First, let's take a look at how much you could earn if you got the national average CD rate. Right now, the average interest rate for a 5-year CD is 1.46%. If you put $10,000 into a CD with that rate right now, after five years you'd have earned $751.63, for a total of $10,751.63. 

As noted above, though, you can likely get a much better interest rate if you shop around and find a CD from an online bank. Right now, some online banks are offering rates up to 4.65% on 5-year CDs. If you put $10,000 into a CD with that rate right now, you'd end up earning $2,551.52 in interest by the end of the term, leaving you with a total of $12,551.52.

One thing worth noting is that while normally longer-term CDs have higher interest rates, right now, many shorter-term CDs actually offer higher interest rates than 5-year CDs. In turn, it can be tempting to put your money in a short-term CD and then reinvest it in a new CD after it matures. 

The problem with this plan is that CD rates constantly change. Right now, CD rates are very high, driven in large part by high federal rates set at the Federal Reserve. At some point, though, the Fed will drop rates and CD interest will go down. If you deposit money in a 5-year CD right now, however, you'll lock in that high rate for the full term.

Shop for certificates of deposit online today.

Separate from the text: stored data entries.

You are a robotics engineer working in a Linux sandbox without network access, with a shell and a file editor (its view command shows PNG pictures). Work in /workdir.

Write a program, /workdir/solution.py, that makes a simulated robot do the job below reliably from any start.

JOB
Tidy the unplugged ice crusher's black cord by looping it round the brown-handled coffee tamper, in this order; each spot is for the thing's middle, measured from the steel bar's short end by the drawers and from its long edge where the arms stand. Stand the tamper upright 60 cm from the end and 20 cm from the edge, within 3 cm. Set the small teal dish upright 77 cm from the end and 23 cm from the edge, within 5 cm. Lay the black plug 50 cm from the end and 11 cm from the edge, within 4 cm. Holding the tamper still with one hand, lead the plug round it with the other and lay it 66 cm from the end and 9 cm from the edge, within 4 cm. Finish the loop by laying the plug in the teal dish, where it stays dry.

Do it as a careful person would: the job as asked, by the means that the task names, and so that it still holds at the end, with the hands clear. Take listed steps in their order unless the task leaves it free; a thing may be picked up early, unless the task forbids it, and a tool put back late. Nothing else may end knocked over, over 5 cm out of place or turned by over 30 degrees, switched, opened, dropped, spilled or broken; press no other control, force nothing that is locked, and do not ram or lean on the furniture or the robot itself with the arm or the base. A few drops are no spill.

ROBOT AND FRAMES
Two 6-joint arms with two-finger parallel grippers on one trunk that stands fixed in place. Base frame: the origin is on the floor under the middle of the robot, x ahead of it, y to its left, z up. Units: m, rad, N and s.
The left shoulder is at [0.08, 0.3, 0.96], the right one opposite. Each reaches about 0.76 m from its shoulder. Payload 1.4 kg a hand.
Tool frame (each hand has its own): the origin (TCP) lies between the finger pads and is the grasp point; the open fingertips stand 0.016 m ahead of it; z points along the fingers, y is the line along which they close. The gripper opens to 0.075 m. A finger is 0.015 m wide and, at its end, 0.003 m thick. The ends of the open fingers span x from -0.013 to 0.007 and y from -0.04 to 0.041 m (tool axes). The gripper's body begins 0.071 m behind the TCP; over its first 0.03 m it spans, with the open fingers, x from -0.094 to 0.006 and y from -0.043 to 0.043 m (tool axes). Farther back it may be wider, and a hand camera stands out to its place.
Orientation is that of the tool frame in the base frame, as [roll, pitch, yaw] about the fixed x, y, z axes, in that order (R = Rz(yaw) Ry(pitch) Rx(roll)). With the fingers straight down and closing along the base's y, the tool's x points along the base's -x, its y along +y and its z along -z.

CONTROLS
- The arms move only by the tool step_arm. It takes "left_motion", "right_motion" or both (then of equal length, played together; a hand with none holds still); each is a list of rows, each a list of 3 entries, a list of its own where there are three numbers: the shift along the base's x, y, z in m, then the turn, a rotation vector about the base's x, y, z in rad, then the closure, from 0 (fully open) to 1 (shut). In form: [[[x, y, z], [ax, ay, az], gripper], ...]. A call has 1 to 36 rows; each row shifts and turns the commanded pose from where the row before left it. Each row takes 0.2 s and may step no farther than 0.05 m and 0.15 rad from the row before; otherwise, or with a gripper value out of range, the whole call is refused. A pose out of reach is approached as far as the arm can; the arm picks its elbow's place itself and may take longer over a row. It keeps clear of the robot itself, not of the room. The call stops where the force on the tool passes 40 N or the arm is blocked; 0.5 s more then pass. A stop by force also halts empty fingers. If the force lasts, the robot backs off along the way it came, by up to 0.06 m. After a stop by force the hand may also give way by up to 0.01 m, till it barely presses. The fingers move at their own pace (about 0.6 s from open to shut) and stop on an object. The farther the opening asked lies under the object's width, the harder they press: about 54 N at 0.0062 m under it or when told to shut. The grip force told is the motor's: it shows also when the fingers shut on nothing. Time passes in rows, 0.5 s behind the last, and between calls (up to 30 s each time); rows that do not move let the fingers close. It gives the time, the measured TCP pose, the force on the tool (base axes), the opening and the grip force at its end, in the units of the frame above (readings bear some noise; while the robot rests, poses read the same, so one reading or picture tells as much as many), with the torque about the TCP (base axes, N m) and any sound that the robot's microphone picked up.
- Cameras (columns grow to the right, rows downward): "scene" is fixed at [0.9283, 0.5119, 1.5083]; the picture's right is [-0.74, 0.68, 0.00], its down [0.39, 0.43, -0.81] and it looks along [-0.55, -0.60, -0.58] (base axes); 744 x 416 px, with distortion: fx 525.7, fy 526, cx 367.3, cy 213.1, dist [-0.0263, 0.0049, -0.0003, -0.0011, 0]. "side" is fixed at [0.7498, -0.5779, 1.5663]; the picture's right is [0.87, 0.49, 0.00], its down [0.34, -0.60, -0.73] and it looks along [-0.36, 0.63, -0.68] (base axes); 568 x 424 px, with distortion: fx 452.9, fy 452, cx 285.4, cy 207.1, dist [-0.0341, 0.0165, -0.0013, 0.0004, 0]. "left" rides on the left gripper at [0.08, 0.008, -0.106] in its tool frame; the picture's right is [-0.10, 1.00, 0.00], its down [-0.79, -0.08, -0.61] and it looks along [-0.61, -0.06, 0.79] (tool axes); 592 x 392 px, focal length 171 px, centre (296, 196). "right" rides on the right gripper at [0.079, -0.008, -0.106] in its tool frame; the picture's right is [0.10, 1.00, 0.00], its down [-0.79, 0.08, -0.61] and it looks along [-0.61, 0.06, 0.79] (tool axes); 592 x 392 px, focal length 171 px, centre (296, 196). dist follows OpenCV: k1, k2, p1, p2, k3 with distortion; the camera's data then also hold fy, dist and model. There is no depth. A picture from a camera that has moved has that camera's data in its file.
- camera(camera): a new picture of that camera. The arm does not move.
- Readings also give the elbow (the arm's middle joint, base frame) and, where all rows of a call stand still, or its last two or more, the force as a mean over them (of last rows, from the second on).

How CDs fit into your portfolio

Certificates of deposit are useful for a variety of reasons. For starters, it's not typically wise to invest all your money in the stock market. Some of it should be in safer vehicles like savings products. Most people look to a regular savings account for this purpose, but those generally don't offer very competitive interest rates. CDs offer better rates — especially right now.

CDs also require you to keep the money in the bank for a set amount of time — which can be both good and bad. It's good because you can't make rash decisions and use your savings on an unnecessary purchase. The downside, though, is that if you have an emergency, you won't have access to that money unless you are willing to pay the early withdrawal penalty that most banks charge.

Overall, CDs can be a very useful part of a savings plan – but probably should not be the only way you save money.

The bottom line

If you put $10,000 in a 5-year CD right now, you could be looking at earnings of more than $2,000 when the CD matures. Ultimately, CDs can be part of a successful financial strategy, as long as you make the right choices and shop for the best available rate.